At least they lived in a good place to loaf about. Birtleby was a northern sea town popular with tourists. The sea-front was famous for its long beach; the grassy Links overlooked by the Victorian bandstand with its brass cupola; the cricket club; and the, indoor, seawater swimming pool in its brick and glass, known for its health-giving qualities. People had travelled to Birtleby for years to enjoy the waters but, since the arrival of the railway at the end of the last century, the population of the town had quadrupled every summer.

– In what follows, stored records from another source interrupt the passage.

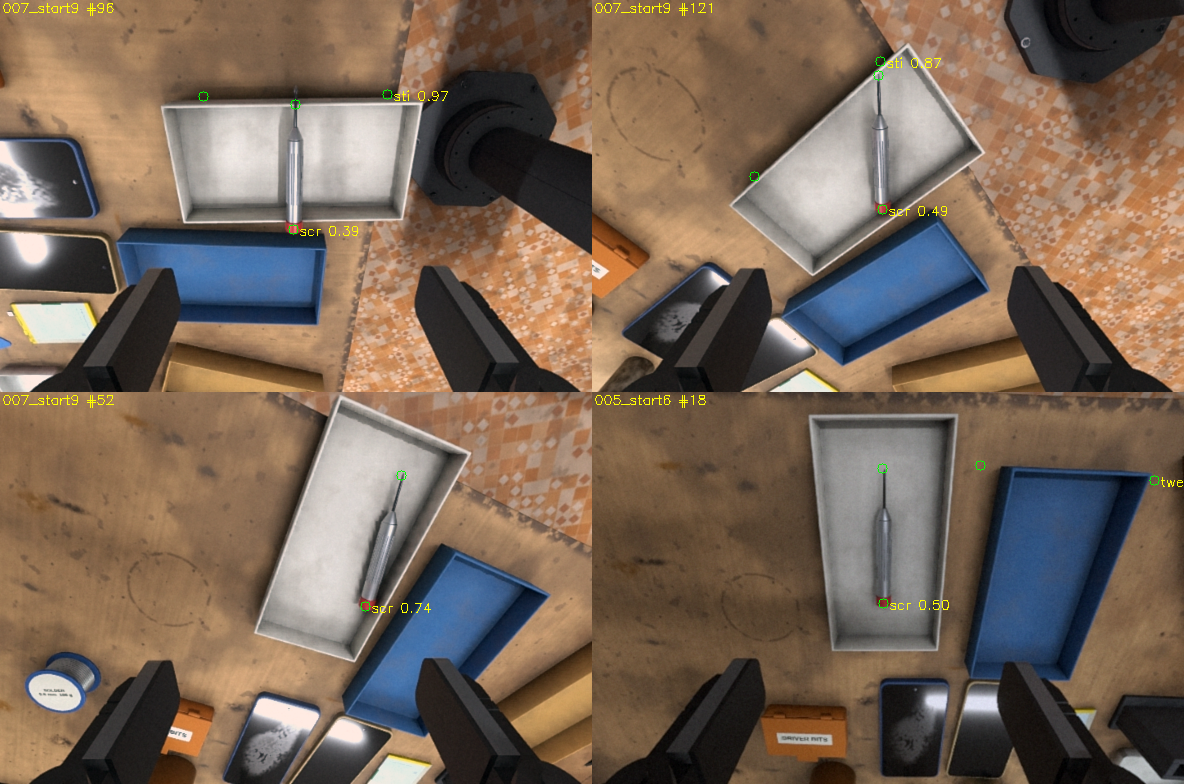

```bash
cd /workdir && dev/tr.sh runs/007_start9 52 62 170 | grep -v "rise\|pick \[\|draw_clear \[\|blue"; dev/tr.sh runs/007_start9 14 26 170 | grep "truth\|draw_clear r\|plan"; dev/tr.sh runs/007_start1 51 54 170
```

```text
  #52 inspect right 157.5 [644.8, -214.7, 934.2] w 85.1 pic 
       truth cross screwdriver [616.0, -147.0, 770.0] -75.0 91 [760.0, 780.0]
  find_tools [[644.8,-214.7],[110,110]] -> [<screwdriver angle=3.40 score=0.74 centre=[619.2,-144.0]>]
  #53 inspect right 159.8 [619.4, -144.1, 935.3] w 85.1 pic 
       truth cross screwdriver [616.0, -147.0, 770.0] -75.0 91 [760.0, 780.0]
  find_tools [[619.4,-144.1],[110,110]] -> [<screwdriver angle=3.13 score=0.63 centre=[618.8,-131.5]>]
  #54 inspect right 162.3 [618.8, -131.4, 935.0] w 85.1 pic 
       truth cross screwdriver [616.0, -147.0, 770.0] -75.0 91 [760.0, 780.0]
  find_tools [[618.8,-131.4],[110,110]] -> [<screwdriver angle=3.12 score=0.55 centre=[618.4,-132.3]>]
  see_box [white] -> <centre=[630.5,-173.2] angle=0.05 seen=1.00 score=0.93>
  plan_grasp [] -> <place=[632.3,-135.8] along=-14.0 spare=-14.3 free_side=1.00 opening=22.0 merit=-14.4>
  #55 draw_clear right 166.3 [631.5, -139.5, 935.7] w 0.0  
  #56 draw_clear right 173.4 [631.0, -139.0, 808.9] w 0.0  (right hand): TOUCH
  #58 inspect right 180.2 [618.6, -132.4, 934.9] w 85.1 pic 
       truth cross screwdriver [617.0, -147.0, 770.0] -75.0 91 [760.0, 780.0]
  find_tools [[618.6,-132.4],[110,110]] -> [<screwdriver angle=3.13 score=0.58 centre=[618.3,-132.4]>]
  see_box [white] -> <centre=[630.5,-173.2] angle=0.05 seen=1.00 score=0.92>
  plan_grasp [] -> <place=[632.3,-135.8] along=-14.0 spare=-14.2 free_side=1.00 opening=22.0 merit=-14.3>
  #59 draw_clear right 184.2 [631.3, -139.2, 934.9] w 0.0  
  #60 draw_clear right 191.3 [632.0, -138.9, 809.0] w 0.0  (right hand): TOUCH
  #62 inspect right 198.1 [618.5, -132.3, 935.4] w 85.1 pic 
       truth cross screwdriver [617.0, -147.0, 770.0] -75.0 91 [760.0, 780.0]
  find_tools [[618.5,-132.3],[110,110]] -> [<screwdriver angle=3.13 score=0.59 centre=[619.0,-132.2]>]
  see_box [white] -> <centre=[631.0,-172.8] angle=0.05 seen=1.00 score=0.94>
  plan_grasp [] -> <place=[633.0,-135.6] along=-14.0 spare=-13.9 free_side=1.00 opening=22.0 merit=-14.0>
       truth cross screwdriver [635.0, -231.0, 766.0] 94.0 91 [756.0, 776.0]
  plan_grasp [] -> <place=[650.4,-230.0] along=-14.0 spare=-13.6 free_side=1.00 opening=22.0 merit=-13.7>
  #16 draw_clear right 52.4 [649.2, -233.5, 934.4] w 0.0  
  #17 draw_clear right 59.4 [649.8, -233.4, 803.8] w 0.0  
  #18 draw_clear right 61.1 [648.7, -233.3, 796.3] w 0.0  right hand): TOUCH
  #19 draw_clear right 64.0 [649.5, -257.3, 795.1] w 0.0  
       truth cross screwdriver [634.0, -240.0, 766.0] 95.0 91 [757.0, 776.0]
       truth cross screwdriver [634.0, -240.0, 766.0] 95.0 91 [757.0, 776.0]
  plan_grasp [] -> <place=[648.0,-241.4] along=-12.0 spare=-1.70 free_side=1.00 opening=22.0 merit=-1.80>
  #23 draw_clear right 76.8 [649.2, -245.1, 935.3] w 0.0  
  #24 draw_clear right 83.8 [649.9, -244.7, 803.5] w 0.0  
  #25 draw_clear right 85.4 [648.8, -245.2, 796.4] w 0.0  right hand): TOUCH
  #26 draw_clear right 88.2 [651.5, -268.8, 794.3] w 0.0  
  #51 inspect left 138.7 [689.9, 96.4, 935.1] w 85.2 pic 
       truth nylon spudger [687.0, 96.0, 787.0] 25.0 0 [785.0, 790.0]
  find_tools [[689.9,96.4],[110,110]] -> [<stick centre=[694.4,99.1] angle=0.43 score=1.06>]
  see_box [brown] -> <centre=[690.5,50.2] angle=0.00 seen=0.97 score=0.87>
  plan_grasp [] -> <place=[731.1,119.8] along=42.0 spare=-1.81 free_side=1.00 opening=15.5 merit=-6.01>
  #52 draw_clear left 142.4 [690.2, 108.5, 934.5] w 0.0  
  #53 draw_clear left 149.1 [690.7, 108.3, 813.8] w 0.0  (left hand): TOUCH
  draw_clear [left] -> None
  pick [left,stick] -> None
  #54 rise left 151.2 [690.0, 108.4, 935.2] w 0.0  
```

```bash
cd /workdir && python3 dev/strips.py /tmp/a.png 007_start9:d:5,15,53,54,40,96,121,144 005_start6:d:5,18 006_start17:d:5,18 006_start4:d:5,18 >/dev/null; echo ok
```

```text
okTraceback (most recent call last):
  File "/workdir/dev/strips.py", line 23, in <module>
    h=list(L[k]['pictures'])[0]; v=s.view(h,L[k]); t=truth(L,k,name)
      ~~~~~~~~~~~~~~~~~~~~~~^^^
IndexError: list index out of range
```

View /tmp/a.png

It was early afternoon on Thursday, 19th August 1920, and Bob was with Harry, strolling along by the Links. They were chasing women. Though the war had been over for a year and a half, they hadn’t been demobbed till almost a year after it ended, but now they often paraded about in the throng of the visiting crowds, looking out the company of young women.

Bob was slightly taller than Harry and had a broader build, but walked with a limp which was why he carried an ash stick with a brass top. Harry’s walk held a cockiness mirrored by his perennial grin. The two men were tall and spare. Both were broad in the shoulder and narrow in the hip but they also had the pale skin of the undernourished. They wore dark-grey suits in the current fashion; Bob wore a cloth cap, and Harry sported a felt hat.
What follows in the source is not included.